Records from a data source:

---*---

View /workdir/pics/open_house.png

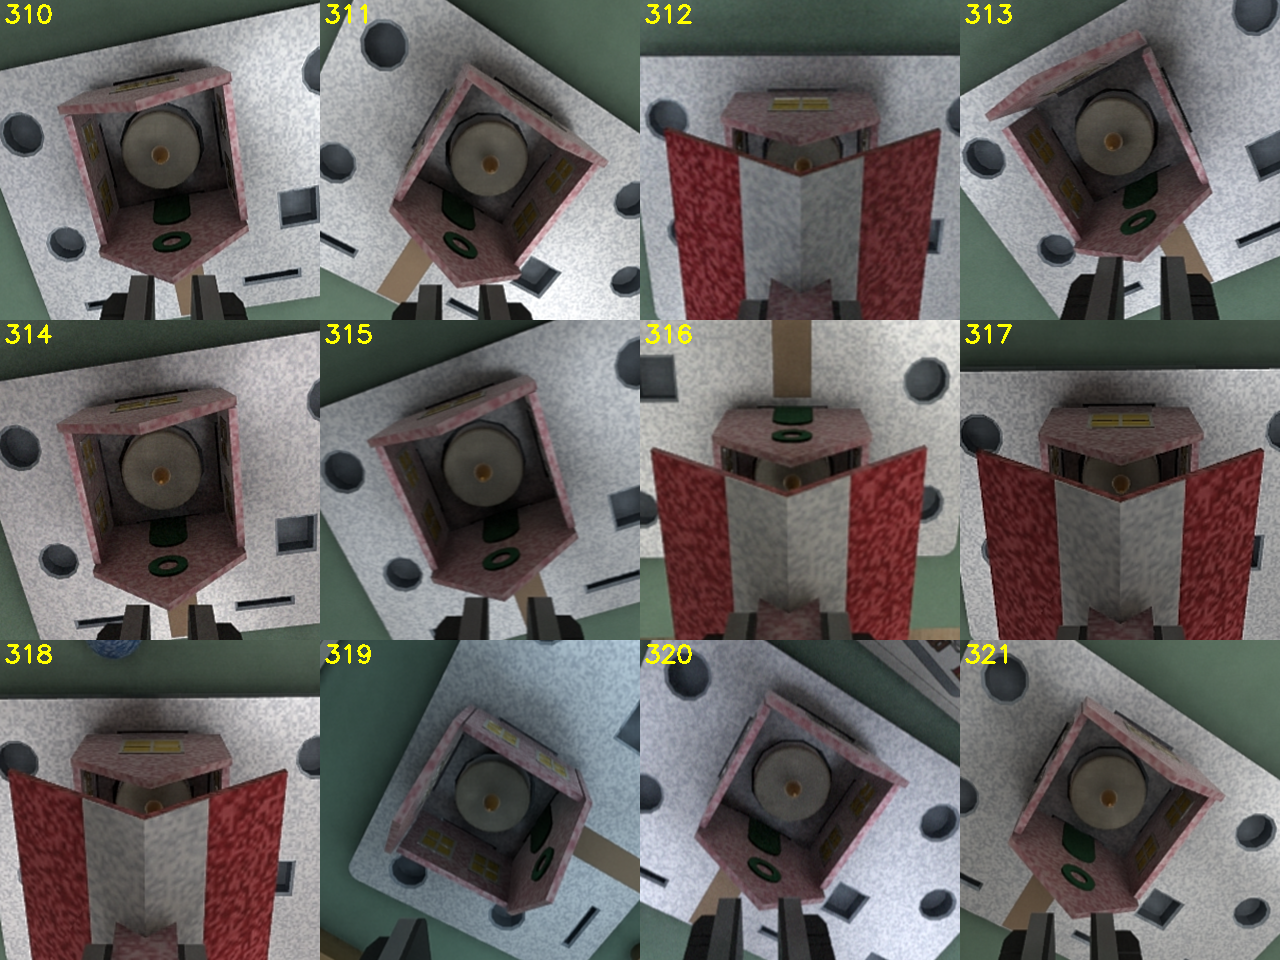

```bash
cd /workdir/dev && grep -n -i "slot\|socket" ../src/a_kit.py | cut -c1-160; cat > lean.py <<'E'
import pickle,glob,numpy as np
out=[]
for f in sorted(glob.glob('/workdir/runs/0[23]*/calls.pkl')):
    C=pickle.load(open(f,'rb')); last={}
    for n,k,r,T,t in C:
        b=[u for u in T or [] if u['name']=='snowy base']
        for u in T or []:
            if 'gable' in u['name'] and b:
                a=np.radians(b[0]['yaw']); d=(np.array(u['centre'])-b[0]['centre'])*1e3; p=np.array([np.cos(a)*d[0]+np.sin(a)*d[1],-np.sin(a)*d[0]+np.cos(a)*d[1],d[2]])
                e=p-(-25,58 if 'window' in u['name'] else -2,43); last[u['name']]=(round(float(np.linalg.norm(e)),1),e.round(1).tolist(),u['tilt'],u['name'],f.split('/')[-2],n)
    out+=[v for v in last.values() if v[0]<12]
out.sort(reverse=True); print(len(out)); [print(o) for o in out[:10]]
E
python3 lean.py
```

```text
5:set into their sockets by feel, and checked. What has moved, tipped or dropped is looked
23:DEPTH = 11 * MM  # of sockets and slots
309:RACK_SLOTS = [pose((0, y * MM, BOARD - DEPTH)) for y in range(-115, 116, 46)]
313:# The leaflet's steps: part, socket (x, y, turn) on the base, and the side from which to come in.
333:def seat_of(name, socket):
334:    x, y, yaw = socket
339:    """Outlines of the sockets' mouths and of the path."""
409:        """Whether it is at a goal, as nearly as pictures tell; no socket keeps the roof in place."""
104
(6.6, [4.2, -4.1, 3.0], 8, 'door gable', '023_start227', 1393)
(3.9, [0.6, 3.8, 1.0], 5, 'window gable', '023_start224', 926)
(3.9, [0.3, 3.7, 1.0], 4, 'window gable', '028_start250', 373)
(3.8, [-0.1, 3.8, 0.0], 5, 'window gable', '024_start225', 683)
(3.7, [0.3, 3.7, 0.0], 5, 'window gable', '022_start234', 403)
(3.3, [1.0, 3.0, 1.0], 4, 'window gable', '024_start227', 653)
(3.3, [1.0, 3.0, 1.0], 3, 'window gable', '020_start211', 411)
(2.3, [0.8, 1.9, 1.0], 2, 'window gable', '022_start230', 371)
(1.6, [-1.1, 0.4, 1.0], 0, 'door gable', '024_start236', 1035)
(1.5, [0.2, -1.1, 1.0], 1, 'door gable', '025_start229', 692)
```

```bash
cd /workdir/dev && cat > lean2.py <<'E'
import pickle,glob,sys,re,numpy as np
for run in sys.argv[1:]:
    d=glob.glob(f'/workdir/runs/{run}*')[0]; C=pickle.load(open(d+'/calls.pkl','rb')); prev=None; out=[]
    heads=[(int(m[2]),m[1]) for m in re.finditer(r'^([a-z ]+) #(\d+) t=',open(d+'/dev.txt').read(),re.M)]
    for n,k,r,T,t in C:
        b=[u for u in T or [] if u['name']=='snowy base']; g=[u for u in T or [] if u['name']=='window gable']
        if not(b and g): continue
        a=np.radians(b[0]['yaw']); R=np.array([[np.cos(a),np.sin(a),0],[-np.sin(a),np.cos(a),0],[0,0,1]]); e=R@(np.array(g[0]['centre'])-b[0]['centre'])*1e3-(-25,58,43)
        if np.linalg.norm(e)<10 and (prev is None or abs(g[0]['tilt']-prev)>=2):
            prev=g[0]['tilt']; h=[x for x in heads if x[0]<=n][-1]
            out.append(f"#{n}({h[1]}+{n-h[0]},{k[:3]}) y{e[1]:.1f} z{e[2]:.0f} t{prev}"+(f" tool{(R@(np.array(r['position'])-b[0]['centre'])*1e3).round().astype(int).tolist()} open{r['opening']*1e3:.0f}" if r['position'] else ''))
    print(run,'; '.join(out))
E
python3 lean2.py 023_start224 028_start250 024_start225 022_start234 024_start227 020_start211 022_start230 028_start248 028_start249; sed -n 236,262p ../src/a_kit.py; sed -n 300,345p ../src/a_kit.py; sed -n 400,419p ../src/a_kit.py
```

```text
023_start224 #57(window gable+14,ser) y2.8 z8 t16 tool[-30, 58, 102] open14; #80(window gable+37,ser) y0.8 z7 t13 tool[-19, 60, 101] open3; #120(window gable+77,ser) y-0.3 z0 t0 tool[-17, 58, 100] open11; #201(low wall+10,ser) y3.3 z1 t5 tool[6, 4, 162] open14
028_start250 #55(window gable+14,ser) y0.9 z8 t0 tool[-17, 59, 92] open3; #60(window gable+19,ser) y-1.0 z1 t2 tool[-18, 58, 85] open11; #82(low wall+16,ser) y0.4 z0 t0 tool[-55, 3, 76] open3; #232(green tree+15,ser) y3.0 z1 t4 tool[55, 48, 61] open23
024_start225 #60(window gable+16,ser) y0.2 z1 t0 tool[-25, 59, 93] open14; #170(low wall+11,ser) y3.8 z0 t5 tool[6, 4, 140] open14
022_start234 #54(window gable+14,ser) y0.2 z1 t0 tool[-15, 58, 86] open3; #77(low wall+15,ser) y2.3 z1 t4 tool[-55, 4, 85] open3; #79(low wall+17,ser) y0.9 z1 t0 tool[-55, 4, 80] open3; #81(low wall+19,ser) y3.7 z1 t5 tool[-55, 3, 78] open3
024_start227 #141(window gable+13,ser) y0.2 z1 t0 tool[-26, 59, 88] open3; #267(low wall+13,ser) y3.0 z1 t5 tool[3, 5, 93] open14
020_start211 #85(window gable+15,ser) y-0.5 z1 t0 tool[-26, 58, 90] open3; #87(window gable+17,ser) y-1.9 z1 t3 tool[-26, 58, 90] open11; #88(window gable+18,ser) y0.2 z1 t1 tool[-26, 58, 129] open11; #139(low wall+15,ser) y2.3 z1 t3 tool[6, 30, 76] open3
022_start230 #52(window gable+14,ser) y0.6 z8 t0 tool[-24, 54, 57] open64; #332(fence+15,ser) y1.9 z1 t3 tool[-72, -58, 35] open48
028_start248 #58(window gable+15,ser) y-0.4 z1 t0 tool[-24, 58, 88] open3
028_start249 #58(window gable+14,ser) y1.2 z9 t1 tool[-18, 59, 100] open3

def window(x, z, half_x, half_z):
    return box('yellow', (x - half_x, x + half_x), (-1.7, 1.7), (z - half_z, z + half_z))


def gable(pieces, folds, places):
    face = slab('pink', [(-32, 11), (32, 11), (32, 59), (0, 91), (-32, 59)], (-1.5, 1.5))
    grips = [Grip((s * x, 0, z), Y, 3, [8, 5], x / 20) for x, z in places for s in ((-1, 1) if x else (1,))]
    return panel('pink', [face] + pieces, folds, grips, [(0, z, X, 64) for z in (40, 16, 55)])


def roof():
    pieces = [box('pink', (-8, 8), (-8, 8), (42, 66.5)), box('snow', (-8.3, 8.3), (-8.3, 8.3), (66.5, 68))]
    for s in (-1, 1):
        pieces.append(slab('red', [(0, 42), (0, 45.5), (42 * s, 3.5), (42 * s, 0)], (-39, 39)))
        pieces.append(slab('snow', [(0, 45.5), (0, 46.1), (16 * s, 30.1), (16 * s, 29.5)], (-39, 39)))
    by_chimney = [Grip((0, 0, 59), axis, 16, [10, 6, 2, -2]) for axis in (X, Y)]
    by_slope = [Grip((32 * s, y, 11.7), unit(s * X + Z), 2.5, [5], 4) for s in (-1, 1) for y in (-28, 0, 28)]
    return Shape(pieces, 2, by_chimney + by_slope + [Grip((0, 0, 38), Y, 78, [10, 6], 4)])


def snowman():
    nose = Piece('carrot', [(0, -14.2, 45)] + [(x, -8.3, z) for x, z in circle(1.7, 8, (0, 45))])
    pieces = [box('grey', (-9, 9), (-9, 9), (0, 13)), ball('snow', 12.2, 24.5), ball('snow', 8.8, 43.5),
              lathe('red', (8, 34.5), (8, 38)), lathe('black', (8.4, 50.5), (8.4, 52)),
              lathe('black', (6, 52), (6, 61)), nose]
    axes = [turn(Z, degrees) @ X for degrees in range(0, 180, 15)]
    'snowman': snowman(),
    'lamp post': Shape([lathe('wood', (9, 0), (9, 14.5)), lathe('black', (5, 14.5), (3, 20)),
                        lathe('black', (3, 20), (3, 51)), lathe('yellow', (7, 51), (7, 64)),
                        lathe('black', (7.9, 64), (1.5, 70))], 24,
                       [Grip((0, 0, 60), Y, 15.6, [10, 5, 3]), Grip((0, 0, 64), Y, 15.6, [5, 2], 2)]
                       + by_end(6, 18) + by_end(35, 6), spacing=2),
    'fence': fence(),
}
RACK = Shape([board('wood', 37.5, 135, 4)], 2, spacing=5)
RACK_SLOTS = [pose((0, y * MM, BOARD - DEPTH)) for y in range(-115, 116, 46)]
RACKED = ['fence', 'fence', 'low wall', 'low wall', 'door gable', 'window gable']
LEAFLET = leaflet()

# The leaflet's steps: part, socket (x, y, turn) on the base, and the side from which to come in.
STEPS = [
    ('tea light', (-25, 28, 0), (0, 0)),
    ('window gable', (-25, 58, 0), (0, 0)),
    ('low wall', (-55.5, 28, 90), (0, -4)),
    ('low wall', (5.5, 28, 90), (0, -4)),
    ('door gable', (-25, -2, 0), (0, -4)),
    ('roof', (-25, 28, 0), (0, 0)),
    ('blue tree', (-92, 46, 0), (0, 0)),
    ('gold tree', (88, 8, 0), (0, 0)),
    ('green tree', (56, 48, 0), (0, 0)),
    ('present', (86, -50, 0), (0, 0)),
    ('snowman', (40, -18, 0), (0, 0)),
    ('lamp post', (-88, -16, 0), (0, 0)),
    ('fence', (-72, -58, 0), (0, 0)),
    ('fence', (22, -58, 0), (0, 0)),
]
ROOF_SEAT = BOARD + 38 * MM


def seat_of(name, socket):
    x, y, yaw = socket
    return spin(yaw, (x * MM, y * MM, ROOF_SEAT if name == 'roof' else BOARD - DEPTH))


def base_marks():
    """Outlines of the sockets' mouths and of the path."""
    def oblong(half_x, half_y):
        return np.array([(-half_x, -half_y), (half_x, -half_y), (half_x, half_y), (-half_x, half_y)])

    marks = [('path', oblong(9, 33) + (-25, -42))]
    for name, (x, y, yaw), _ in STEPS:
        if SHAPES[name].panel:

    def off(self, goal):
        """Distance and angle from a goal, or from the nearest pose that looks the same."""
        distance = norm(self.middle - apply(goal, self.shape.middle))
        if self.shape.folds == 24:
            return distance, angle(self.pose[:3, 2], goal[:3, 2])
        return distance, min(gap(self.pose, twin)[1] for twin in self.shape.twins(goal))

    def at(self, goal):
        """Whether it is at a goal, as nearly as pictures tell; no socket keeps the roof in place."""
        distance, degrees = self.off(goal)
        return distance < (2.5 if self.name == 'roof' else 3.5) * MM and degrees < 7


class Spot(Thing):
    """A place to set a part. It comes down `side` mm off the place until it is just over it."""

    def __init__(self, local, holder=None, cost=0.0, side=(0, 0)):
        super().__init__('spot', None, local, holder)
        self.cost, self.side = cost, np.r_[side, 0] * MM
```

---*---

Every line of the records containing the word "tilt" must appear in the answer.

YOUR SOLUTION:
                e=p-(-25,58 if 'window' in u['name'] else -2,43); last[u['name']]=(round(float(np.linalg.norm(e)),1),e.round(1).tolist(),u['tilt'],u['name'],f.split('/')[-2],n)
        if np.linalg.norm(e)<10 and (prev is None or abs(g[0]['tilt']-prev)>=2):
            prev=g[0]['tilt']; h=[x for x in heads if x[0]<=n][-1]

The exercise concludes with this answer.